Eram milhões de balões e, como todos os balões, no começo, eles não passavam de um plástico sem graça, sem vida, irrisórios. Esses eram ainda mais bobinhos: não tinham cor. Que balões eram esses, totalmente desprovidos de alegria? Esperavam pela magia. Quando viria ela preencher-lhes com o sopro da vida?
Os homens, que, ao contrário dos plásticos, tinham alma, encontraram-nos. Não sabiam que eram balões, claro, porque balões ainda nem existiam, mas sentiram despertar dentro de si uma curiosidade irreverente sobre aquilo que viam. Queriam criar e inovar, usar da feitiçaria do conhecimento para construir um sentimento puro que faria voarem aqueles materiaizinhos estranhos.
Contudo, eram humanos e humanos têm, em seu coração, medo.

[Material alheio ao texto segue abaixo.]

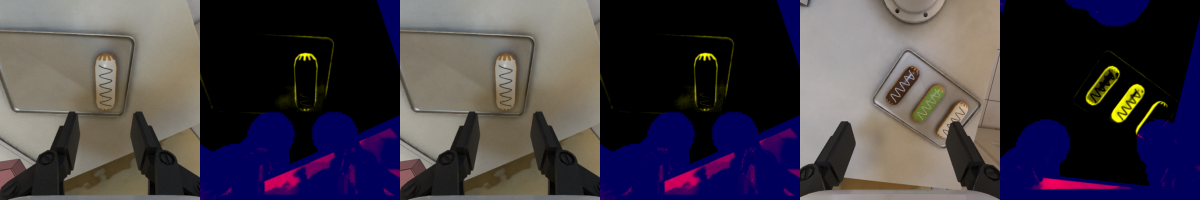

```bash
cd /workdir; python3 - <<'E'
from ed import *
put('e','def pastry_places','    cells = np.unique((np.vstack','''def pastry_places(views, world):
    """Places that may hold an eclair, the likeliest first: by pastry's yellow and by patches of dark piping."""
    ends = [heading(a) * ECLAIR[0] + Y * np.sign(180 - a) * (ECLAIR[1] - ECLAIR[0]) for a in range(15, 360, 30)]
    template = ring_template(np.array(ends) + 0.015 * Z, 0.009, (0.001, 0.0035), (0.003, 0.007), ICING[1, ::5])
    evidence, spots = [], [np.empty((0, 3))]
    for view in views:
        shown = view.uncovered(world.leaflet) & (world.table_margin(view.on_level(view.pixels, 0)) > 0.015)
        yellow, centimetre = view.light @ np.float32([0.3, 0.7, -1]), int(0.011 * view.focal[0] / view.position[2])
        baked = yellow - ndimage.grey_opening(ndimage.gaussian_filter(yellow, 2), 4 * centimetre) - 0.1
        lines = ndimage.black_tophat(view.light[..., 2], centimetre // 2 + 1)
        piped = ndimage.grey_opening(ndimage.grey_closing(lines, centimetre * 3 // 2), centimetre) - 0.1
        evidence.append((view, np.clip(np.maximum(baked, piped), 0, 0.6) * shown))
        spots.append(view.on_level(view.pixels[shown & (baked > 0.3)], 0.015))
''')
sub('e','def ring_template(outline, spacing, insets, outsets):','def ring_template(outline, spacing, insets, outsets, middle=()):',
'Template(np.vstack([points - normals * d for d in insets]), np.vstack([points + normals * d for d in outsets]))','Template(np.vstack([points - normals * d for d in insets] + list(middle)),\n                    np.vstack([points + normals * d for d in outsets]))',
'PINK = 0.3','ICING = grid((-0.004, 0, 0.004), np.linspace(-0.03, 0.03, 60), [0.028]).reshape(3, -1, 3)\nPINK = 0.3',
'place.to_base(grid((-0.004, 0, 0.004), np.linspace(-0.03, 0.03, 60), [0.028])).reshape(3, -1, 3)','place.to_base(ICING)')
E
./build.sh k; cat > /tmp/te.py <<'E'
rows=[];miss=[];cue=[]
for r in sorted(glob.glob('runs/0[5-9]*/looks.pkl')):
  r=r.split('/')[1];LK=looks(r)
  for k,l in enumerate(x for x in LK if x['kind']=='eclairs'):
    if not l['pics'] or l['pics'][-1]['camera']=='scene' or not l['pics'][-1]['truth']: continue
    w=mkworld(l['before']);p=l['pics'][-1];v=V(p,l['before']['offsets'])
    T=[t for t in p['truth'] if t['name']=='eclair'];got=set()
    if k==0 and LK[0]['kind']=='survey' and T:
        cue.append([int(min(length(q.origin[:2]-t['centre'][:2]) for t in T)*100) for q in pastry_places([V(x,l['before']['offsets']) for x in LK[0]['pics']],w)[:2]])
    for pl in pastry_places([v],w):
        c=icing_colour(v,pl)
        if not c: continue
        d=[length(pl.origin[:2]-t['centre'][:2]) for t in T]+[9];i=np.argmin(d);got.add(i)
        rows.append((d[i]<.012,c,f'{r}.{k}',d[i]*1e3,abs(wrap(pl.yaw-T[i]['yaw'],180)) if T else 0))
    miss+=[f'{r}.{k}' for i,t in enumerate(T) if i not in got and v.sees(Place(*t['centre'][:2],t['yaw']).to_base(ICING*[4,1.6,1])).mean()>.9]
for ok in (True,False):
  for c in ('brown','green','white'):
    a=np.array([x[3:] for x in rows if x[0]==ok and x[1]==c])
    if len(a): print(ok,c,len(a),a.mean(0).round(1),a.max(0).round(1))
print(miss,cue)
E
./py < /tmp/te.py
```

Um medo sufocante do novo; um terror ácido que corrói a vontade e a curiosidade; umas brumas densas de temor que envolvem o coração e cegam a visão; um horror que inutiliza o cérebro.
Não tiveram os homens ao menos a chance de ter um motivo pelo qual amedrontarem-se. Afinal, não puderam dar cor e ver as cores flutuando. Não puderam sentir a emoção de fazer o plástico virar balão – e, depois, o balão virar alegria. Pelo medo de perder o que vinha pela frente, perderam sentimentos tão singulares.
Perderam o céu azul salpicado de pontinhos coloridos. Perderam o contraste do plástico rosa, amarelo, laranja e verde nas nuvens de um branco tão puro. Perderam os raios solares fazendo com que as cores se acendessem ainda mais – e fazendo ascender dentro dos corações essa alegria que transborda do corpo e da alma. O medo estagnou o sentimento do mesmo jeito que vive estagnando as pessoas, suas vidas e suas ações. O medo que veio antes do próprio medo foi o mal dos homens, nessa história e em todas as outras, que não puderam dar vasão à sua criatividade e curiosidade.
No fim das contas, o ser humano não precisa ter por que temer – ele sempre arruma um motivo. Porque não ter medo amedronta mais do que tê-lo. Ninguém percebe que o pior medo é o medo de ter medo. Ninguém percebe quão inúteis são todos esses temores e quão mais simples seria nossa vida sem eles.